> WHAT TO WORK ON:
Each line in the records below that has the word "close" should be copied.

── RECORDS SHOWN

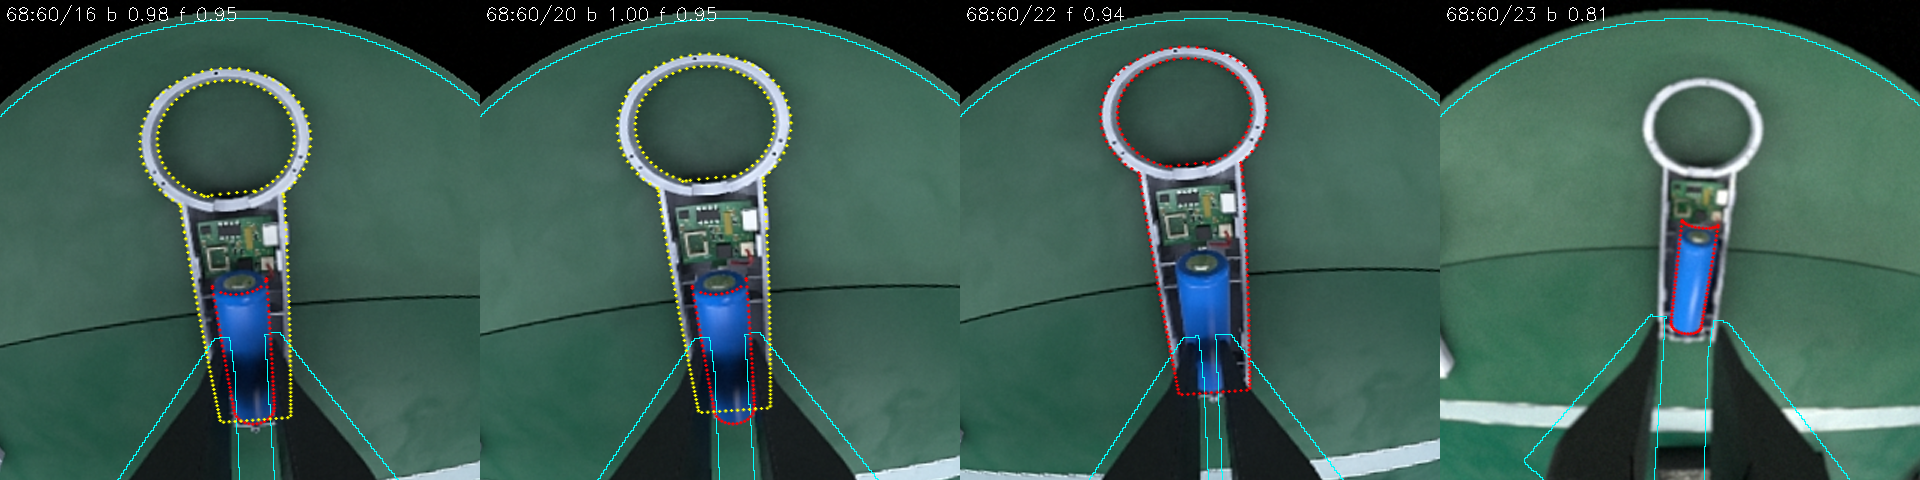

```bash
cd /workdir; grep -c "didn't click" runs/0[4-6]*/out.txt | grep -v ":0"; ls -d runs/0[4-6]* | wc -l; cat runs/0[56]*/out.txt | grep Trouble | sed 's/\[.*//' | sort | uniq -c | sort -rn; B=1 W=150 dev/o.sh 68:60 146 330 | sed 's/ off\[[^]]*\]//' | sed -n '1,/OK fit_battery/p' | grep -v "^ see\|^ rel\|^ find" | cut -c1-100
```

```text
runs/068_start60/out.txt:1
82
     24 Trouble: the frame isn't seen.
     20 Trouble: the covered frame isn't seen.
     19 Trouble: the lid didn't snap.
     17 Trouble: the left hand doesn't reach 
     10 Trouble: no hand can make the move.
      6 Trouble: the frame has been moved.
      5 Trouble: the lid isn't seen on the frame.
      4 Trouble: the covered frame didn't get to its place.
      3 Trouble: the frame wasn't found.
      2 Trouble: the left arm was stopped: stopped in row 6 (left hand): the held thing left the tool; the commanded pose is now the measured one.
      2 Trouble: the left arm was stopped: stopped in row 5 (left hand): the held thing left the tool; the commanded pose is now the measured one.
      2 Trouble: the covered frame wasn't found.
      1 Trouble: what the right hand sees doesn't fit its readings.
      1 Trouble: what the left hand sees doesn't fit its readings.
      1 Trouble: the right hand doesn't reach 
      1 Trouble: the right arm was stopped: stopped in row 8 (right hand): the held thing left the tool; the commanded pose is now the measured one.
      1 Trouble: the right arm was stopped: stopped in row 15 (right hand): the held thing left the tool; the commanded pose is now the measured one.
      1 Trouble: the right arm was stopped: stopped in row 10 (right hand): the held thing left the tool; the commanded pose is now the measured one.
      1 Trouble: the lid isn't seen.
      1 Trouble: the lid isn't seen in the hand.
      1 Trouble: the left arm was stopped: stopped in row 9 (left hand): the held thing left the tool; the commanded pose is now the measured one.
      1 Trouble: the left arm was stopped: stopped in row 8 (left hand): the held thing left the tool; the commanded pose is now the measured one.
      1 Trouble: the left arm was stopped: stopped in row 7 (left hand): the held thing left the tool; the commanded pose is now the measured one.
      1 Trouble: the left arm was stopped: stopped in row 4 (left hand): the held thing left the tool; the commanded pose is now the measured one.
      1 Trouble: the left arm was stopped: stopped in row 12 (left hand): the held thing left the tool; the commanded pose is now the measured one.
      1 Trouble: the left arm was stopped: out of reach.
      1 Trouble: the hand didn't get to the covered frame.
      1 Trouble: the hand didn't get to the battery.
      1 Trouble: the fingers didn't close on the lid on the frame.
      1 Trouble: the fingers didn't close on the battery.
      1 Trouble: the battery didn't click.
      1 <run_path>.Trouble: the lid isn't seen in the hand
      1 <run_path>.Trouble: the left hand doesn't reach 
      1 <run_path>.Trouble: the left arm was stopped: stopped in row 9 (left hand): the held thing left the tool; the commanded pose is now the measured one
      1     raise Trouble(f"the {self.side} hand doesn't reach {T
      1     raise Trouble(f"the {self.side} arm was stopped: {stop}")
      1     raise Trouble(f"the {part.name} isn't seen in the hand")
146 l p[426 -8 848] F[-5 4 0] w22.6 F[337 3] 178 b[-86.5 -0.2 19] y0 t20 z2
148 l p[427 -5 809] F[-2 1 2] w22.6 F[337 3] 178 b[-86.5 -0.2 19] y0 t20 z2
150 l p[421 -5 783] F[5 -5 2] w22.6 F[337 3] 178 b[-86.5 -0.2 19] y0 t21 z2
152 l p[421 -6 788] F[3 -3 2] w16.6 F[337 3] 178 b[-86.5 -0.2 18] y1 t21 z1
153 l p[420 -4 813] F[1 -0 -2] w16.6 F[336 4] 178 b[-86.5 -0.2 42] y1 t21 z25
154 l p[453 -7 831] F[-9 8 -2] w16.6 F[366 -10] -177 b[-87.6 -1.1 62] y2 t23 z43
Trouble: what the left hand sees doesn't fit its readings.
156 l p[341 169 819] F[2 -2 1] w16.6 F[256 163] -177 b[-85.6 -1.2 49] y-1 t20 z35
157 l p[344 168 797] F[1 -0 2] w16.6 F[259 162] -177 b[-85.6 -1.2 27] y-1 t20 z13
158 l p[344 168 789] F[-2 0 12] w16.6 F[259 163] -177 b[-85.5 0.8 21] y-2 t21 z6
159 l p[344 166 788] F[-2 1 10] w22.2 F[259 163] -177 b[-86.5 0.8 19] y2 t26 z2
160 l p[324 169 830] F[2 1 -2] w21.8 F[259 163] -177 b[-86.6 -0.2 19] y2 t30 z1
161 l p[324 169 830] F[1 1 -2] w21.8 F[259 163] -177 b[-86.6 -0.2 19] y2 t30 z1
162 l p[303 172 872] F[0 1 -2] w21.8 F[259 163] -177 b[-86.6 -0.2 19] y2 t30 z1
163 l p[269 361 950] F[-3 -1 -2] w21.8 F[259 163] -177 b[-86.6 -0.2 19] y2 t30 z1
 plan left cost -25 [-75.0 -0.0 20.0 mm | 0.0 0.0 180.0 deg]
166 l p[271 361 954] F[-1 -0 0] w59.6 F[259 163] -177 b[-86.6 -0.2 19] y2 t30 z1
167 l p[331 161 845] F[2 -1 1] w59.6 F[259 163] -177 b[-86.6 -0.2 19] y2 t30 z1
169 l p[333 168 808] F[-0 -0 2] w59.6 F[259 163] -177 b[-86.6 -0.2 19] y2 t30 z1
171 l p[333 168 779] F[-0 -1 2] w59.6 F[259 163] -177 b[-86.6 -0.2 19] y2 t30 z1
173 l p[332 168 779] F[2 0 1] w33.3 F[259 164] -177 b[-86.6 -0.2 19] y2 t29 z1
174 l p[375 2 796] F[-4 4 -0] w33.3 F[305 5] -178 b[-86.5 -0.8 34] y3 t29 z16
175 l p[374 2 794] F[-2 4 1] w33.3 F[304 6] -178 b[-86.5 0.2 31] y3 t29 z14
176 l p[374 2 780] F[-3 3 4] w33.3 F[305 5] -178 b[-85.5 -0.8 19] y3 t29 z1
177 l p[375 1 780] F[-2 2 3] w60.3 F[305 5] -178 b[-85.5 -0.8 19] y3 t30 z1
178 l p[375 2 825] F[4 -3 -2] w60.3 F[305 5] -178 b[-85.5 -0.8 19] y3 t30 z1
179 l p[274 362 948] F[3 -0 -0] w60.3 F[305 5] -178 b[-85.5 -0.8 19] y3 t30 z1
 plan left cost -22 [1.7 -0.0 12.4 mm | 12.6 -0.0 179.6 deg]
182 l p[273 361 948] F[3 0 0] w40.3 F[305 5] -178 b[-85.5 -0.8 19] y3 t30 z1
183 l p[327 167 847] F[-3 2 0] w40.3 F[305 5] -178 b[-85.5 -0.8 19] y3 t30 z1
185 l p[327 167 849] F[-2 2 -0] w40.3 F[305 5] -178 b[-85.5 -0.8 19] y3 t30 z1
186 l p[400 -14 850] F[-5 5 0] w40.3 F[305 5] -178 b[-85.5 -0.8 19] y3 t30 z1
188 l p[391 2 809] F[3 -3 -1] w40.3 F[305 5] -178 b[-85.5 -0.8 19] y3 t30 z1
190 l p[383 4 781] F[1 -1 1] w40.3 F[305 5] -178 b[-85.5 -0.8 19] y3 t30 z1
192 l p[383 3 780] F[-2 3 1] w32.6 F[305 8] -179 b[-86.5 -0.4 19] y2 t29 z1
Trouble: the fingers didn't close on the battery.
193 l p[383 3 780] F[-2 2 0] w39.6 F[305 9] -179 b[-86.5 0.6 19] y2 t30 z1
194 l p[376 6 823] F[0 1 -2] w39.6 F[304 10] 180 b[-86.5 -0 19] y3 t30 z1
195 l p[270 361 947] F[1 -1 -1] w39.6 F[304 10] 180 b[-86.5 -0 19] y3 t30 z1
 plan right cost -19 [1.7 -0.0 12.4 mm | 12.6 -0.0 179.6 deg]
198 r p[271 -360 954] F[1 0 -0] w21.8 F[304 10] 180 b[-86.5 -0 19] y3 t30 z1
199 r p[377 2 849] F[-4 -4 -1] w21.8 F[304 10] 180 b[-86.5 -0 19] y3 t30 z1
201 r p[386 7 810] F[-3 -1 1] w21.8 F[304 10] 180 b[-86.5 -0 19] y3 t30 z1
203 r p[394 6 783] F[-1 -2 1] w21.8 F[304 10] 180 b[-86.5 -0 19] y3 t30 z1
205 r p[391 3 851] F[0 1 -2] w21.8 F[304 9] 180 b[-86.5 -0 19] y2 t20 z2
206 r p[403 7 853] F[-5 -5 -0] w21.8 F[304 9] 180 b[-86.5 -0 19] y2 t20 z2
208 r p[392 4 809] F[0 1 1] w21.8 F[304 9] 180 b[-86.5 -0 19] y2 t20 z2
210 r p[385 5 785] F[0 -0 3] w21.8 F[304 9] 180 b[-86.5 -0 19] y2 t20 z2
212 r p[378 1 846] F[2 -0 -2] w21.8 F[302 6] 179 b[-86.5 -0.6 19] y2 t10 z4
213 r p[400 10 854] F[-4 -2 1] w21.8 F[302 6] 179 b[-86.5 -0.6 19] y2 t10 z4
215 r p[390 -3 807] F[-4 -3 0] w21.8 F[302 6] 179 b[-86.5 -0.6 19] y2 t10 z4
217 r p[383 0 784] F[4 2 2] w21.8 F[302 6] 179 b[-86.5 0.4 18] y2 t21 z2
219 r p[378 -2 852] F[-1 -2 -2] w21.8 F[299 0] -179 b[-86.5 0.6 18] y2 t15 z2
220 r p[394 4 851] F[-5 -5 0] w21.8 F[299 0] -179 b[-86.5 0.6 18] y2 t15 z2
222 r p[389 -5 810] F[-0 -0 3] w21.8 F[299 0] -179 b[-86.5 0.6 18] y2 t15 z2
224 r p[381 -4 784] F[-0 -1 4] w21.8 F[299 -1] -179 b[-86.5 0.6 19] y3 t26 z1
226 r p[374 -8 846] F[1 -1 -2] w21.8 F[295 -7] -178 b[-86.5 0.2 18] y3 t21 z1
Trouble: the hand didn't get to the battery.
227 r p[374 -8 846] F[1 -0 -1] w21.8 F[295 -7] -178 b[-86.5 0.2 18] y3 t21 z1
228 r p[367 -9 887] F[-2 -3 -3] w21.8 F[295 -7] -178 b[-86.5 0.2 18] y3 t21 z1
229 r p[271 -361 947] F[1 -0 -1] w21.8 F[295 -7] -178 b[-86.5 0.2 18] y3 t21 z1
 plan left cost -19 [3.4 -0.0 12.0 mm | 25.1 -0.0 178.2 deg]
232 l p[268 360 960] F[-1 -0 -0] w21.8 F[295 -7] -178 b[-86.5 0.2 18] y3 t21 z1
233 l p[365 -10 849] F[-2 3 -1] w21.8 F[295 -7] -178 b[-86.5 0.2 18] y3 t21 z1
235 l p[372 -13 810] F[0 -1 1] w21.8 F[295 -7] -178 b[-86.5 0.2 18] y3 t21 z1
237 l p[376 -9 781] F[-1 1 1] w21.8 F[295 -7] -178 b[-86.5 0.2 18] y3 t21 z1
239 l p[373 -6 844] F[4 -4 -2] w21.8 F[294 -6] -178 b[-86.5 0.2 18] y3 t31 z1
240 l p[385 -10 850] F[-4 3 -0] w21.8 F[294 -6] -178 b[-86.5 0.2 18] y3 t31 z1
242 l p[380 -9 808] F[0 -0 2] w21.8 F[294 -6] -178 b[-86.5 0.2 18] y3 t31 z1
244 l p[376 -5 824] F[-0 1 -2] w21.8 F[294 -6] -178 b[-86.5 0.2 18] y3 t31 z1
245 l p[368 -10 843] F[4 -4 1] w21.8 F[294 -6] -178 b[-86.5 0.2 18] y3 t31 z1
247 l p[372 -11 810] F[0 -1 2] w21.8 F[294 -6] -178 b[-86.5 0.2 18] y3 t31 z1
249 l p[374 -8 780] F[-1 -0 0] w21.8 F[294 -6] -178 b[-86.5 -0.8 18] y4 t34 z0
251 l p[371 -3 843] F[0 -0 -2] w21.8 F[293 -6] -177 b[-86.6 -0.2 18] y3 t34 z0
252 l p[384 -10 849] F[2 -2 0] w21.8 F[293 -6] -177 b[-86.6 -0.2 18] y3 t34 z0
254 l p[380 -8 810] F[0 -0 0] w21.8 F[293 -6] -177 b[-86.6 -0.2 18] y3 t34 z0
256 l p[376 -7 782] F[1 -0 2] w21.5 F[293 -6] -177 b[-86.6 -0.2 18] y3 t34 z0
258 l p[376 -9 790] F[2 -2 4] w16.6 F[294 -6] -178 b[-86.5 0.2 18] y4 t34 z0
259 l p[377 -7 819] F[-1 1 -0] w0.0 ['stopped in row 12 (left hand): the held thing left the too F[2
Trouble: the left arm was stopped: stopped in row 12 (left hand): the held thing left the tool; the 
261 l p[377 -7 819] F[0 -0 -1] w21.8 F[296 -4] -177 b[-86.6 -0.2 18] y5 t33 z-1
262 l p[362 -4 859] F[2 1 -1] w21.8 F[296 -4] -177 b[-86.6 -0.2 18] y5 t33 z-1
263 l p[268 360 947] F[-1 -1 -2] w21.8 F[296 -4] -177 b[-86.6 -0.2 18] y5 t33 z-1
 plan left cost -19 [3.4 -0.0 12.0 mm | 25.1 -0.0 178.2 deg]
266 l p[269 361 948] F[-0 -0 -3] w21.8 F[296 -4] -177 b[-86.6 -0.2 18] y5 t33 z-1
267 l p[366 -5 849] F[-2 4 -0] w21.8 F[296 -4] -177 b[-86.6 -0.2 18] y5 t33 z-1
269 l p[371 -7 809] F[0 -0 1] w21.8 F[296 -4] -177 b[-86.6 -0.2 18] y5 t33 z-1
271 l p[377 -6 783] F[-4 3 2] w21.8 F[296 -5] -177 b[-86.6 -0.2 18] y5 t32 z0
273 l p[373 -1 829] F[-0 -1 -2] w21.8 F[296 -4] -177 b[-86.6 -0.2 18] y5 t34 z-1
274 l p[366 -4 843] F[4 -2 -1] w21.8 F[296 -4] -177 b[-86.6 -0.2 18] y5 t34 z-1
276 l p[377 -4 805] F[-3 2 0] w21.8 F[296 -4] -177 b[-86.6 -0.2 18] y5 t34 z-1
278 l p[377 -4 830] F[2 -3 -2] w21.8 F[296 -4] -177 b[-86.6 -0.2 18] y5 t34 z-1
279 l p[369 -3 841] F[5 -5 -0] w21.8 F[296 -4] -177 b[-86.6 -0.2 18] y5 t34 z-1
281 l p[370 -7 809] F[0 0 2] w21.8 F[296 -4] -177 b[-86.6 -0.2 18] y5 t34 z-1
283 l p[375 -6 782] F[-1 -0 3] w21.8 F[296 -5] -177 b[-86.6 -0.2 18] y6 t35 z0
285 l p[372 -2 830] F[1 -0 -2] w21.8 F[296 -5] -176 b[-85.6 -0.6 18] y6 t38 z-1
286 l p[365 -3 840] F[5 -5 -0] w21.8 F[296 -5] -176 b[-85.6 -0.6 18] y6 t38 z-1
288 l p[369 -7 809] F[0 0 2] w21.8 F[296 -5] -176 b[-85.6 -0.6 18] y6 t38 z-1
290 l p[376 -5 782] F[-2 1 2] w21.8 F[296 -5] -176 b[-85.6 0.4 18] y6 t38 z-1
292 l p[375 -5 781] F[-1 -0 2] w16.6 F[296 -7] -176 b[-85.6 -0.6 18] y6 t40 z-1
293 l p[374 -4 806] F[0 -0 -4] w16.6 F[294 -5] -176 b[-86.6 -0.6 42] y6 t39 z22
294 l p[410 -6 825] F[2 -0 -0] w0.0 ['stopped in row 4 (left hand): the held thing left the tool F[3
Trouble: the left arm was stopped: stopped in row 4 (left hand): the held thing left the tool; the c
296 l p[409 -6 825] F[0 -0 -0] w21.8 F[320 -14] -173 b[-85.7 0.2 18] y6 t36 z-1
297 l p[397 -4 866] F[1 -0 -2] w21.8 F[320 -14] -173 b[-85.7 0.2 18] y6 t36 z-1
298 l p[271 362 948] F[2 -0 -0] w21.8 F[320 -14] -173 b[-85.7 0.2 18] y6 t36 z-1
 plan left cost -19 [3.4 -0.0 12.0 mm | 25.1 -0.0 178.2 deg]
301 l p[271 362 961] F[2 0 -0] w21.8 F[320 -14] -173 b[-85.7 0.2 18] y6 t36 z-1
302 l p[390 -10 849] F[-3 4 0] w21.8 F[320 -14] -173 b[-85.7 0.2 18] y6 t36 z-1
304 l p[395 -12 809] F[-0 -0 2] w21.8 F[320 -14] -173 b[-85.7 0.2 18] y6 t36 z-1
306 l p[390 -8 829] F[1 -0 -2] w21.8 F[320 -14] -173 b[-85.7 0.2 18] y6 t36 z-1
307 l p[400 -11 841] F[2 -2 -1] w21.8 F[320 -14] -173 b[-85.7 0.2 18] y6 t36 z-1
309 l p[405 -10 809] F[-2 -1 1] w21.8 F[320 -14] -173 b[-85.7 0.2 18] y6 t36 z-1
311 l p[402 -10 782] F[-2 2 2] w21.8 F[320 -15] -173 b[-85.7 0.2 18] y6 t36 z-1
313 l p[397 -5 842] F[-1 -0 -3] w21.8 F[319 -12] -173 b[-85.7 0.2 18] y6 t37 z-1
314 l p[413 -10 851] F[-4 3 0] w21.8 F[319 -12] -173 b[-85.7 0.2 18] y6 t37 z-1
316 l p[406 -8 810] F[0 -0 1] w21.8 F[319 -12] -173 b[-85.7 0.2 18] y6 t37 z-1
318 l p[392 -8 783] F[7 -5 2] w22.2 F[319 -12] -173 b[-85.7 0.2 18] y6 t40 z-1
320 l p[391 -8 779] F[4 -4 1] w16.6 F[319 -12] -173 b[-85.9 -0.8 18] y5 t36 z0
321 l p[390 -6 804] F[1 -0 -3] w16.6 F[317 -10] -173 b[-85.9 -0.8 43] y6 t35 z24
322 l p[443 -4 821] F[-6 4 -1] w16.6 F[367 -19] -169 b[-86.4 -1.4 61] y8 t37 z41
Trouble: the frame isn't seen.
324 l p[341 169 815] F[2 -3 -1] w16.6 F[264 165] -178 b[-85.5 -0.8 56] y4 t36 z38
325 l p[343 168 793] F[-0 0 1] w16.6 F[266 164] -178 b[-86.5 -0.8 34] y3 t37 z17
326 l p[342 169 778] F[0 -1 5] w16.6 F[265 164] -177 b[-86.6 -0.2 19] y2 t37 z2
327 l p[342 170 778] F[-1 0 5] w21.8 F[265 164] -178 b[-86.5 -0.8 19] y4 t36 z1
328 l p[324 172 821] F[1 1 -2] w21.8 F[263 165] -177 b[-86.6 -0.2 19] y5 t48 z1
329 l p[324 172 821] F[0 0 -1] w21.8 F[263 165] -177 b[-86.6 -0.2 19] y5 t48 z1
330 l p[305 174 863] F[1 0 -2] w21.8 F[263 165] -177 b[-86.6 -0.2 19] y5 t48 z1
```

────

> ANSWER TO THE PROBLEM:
      1 Trouble: the fingers didn't close on the lid on the frame.
      1 Trouble: the fingers didn't close on the battery.
Trouble: the fingers didn't close on the battery.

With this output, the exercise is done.